At the top of the glacier, she saw the ball of green luminance that marked Jon Smith start its bounding descent down the ice extrusion.
Not long now and he would be with her. A hundred feet to go…seventy…fifty…
Valentina heard a creaking groan, the yielding of inorganic matter on a massive scale, followed by a series of explosive cracks. She threw herself back against the cliff face, pressing spine to stone just as the entire vertical edge of the glacier fractured and dissolved into a thundering cascade of tumbling, grinding ice.
Val was aware of the strike and brush of ice fragments, none of them quite large enough to bludgeon her or carry her away. The big stuff, the car- and truck-sized slabs of glacier, were tipping outward, their weight and momentum carrying them beyond the shelf of rock. Then a streak of green light plummeted past en route to oblivion, and she dimly heard her own scream of denial over the grating roar of the icefall. Then something seized her with irresistible force, snatching her off her feet and hurling her to the ledge. Her head slammed into stone; white light blazed behind her eyes; then blackness took her.
Consciousness returned with the sound of an accented voice calling her name. She found herself lying facedown on the rock shelf, unnervingly near the edge, and with something stabbing uncomfortably into her stomach. Her head rang with the blow she had taken, but her thick parka hood had kept her skull from fracturing. She didn’t think she’d been unconscious for long, but the cold of the stone and the wind were already creeping into her. Groggily she tried to stand but found she couldn’t. It was as if she were glued down on the ledge. A moment of befuddled exploration revealed why.
It was the safety line, and the thing that was prodding her so uncomfortably was the piton and carabinier that she had looped it through. Drawn taut, the line ran from her climbing harness, through the carabiner, and over the lip of the ledge. Valentina’s last few seconds of memory returned, and she recalled the avalanche and Smith’s chem light falling past her.
“Jon!”
There was no answer from the black void beside her. The lifeline hung rigid, a dead weight hanging suspended from its end. She pushed and writhed, trying to draw back from the edge against the merciless drag of the rope, only to find she couldn’t gain even an inch.

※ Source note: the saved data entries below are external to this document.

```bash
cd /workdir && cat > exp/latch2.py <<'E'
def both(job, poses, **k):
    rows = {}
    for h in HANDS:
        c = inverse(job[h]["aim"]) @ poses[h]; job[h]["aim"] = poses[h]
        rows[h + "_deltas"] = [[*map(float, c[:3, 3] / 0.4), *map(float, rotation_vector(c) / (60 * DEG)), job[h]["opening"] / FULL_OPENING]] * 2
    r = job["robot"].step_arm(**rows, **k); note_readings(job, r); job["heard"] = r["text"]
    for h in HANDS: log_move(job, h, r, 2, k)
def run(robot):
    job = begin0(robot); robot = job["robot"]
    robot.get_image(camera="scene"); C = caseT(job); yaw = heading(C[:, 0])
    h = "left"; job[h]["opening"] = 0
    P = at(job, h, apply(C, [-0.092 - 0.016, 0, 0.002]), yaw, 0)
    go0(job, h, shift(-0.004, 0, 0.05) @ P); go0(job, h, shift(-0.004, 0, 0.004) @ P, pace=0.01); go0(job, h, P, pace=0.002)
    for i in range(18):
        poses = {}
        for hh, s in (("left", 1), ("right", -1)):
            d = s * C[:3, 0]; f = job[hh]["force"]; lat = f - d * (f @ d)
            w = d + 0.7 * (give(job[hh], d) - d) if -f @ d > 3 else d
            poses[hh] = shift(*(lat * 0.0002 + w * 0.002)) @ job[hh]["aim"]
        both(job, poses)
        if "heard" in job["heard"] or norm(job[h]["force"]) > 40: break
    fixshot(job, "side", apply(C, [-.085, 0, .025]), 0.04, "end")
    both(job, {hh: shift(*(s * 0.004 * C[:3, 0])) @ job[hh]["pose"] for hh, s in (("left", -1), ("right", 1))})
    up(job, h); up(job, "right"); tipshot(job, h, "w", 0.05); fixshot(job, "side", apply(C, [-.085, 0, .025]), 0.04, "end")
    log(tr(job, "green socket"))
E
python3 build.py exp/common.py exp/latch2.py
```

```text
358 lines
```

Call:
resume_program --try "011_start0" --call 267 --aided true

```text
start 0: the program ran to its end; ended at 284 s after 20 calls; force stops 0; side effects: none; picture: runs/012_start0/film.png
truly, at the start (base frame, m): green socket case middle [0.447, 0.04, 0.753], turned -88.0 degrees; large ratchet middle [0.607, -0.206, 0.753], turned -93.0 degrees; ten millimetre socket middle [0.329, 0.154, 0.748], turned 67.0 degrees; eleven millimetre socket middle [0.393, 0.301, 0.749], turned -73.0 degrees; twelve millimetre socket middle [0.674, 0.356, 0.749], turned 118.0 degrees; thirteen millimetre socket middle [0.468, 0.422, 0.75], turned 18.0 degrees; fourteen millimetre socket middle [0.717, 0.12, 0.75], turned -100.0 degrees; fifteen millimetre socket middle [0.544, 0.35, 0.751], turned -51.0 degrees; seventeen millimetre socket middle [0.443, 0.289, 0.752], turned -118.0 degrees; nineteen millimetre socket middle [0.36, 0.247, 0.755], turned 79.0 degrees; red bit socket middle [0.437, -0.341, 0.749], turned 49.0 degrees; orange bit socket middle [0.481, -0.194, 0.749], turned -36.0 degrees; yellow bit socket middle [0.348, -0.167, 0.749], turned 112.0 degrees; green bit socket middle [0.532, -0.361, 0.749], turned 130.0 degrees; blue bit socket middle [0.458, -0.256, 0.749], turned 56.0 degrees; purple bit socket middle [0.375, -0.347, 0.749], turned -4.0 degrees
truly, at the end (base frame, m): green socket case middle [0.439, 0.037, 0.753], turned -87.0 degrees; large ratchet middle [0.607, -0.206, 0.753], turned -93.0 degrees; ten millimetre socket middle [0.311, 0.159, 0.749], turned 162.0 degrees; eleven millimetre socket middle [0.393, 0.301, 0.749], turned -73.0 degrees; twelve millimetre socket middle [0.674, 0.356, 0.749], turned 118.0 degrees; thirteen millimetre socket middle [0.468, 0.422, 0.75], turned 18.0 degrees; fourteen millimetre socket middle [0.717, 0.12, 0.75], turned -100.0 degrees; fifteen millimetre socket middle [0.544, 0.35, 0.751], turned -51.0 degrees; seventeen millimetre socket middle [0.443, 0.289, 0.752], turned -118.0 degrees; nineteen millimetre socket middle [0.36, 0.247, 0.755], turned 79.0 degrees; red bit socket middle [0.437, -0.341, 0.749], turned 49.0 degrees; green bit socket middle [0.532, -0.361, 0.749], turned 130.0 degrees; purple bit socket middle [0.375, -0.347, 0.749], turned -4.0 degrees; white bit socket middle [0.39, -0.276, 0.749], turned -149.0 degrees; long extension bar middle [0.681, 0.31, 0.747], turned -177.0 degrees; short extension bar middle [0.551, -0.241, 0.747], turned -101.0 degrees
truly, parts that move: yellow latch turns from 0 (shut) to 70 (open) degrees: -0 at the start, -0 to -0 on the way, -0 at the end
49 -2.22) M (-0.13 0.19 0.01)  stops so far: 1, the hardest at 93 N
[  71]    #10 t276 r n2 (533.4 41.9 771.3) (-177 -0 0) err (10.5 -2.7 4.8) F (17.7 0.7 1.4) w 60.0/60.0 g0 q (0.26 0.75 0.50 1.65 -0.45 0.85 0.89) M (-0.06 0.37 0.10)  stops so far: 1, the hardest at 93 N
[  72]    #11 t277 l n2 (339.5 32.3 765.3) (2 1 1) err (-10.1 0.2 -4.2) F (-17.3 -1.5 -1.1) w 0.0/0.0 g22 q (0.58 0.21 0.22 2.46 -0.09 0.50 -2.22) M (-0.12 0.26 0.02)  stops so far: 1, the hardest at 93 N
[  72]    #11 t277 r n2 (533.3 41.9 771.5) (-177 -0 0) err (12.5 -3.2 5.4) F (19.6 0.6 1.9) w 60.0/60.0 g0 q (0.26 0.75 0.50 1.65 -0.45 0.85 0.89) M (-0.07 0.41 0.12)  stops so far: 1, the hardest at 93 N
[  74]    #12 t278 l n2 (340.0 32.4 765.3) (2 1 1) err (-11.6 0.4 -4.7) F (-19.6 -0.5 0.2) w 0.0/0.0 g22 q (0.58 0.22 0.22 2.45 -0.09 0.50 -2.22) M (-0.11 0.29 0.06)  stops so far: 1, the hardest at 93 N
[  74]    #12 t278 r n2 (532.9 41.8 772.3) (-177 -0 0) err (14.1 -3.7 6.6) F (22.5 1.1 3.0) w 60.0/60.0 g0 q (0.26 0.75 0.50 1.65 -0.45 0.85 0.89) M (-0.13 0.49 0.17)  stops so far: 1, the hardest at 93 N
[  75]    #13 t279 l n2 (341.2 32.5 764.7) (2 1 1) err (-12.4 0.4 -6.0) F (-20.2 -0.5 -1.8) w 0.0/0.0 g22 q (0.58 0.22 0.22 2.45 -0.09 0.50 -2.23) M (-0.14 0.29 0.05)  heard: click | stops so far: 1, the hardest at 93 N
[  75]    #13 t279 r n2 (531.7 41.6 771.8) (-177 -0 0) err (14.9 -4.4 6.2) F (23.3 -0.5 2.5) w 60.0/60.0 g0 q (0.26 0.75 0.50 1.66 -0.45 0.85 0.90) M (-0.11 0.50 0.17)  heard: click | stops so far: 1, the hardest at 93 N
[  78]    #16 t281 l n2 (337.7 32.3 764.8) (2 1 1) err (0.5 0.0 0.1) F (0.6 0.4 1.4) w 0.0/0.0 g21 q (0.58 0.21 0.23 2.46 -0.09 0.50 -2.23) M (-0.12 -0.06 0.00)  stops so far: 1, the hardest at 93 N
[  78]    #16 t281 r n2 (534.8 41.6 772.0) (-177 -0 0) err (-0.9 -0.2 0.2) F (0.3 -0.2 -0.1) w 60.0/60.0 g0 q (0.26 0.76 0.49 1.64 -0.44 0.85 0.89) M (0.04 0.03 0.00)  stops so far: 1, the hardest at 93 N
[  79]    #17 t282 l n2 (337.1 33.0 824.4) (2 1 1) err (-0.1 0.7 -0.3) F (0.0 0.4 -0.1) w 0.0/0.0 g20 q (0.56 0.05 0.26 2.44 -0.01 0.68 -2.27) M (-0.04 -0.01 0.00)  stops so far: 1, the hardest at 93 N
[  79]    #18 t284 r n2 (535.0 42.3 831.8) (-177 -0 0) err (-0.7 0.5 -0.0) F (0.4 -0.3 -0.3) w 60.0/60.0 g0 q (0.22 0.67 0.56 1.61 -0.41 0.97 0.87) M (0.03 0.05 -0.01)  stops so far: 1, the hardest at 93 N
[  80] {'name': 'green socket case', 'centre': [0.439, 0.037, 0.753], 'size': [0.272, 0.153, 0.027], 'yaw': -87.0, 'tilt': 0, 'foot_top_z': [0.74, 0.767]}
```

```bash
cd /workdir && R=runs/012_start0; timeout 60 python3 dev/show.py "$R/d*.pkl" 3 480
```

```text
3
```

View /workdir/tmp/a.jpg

It was futile. Under ideal circumstances she might have been able to lift the hundred and eighty-odd pounds dangling at the end of the rope, at least for a short distance, but conditions were far from ideal. Sprawled on an ice-glassy slab of rock, there was nothing to give her leverage or purchase. She was hopelessly pinned.
Again she heard her name being called. A dozen yards farther down the ledge she could see Smyslov leaning back against his restraints, trying to see what was happening.
“I’m here, Gregori, and from the look of things I’m not going anyplace.”
“What has happened?”
She hesitated for a moment, then realized her list of available assets and allies was ominously short. In a few terse sentences she described the situation.
“You should not have secured the lifeline like that,” he said.
“Do bloody tell,” Valentina grunted, again straining against the drag on the rope.
“Is the colonel all right?’
“I don’t think so. He hasn’t answered me and I don’t feel any movement at the other end of the line. I’m hoping he was just knocked out by the icefall.”
“You must get him up and out of there, Professor,” Smyslov called back.
“I know it, but I can’t get enough slack on the safety line to tie it off! If I cut loose, he’s gone!”
“Then you must drive in a second piton and secure your climbing harness to it. You will then be able to unharness without losing the colonel.”
Valentina gave up on fighting the lifeline. “That’s an excellent idea. Only I don’t have a second bloody piton!”
“Then use the spike of your rock hammer.”
She looked around within the arc of her reach and the glow of her light stick and swore again. “I managed to lose that, too.”
“Professor, he could be injured or dying!”
“I know that, damn it!”
Smyslov said no more. Panting, Valentina rested the side of her head against the frozen stone. They would all die if she didn’t do something. Trapped here, the storm and the inevitable, invasive cold would finish them all.
There was an answer, of course, obvious, simple, and easily done.
She could free herself by cutting the safety rope.
But as Jon had phrased it, that was an option she was not yet ready to consider.
She had her knives, three of them: the utility blade at her belt and her two throwing knives in the slip sheaths strapped to her forearms. Maybe she could use one of them as an ad hoc piton. But she lacked a hammer to drive the blade in solidly, and the hilts weren’t meant for the task. One slip or fumble, and Jon would be dead-granted that he wasn’t already.
That left Smyslov, the man she had quite been prepared to kill. But how had Jon phrased it? “I’m not sure if he’s an enemy yet, Val.”
Logic would indicate that he must be. But logic also indicated that her only alternatives were to cut Jon’s safety line or allow all three of them to perish on this mountainside.
“Gregori, how good a judge of human nature do you think the colonel is?”
“A very good one, I should think,” the Russian replied, puzzled at the question.
“I hope you’re right. I’m going to throw you a knife.”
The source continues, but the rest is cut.